Baca berita tanpa iklan. Gabung Kompas.com+

Robohnya Tengkiang dan Hilangnya Daulat Tanah untuk Petani

Kompas.com - 31/08/2016, 09:25 WIB
Firmansyah

Penulis

BENGKULU, KOMPAS.com — Tengkiang, ladung, atau belubur pada masyarakat suku Serawai, Kabupaten Seluma, dan Bengkulu Selatan di Provinsi Bengkulu diartikan sebagai lumbung tempat penyimpanan padi.

Dahulu, semakin besar bangunan tengkiang menandakan semakin sejahteralah petani desa.

Kala itu, satu rumah petani memiliki satu atau dua tengkiang berukuran 2 meter x 4 meter atau 2 meter x 2 meter. Tengkiang terbuat papan atau bambu yang dibelah dan beratapkan daun atau seng.

Kini, keberadaan tengkiang menghilang karena banyak faktor, antara lain karena semakin kecilnya akses tanah oleh petani.

"Tengkiang bagi masyarakat suku Serawai tidak hanya sebagai tempat menyimpan padi untuk makanan pokok, tetapi juga memiliki nilai spiritual," kata Nahadin seorang petani di Kabupaten Seluma, Rabu (31/8/2016).

Masyarakat suku Serawai tidak menghabiskan padi dalam tengkiang untuk dikonsumsi. Sebagian di antaranya disisihkan untuk bibit.

Pada umumnya, menyimpan padi di lumbung memiliki spirit kearifan lokal, bukan sebatas tempat menyimpan padi hasil panen.

"Ada 'semangat' atau roh padi harus dipulangkan dulu ke rumahnya (lumbung). Baru setelah itu bisa dijemur jadi beras dan dijual-beli. Mekanismenya lebih kurang begitu," kata seorang pemerhati sosial budaya tani di Bengkulu, Nurcholis Sastro.
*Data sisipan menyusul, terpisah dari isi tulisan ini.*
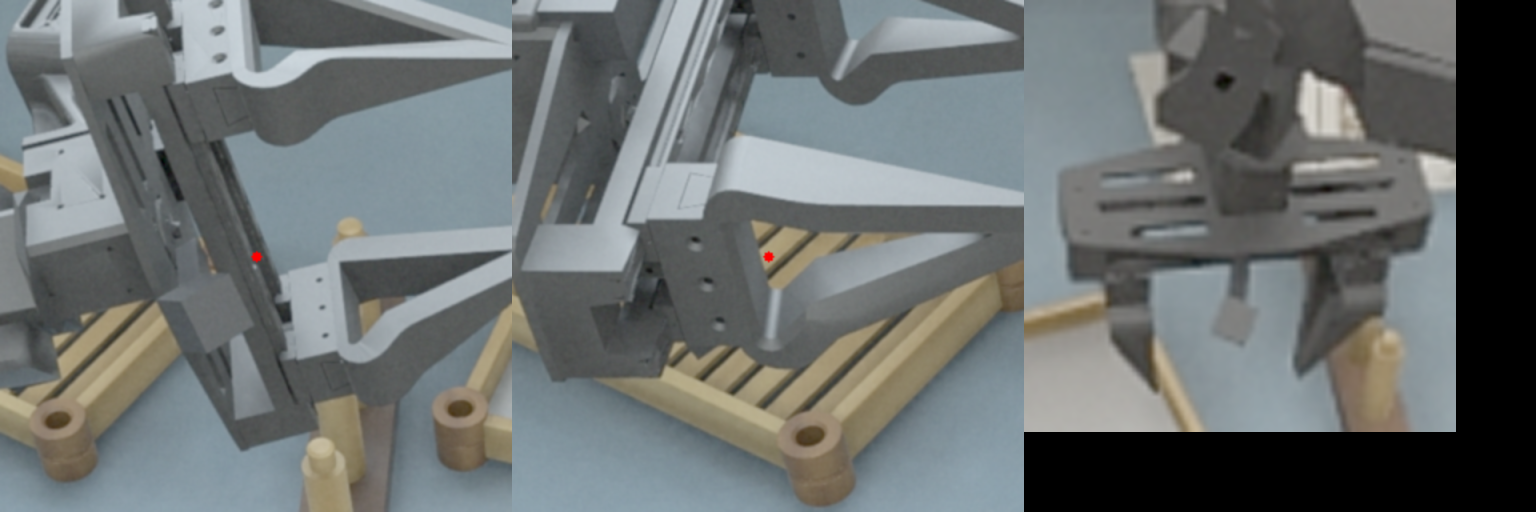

Ia menuturkan, benih padi yang ditinggalkan di pojok lumbung akan diturunkan musim tanam berikutnya. Hal ini menunjukkan bahwa pemuliaan roh dan benih padi, yang menjadi sumber kehidupan, dipelihara dan hidup dengan jiwa petani.

Saat ini, keberadaan tengkiang padi milik petani sulit ditemukan. Hasil panen lebih sering disimpan di rumah atau langsung diolah menjadi beras.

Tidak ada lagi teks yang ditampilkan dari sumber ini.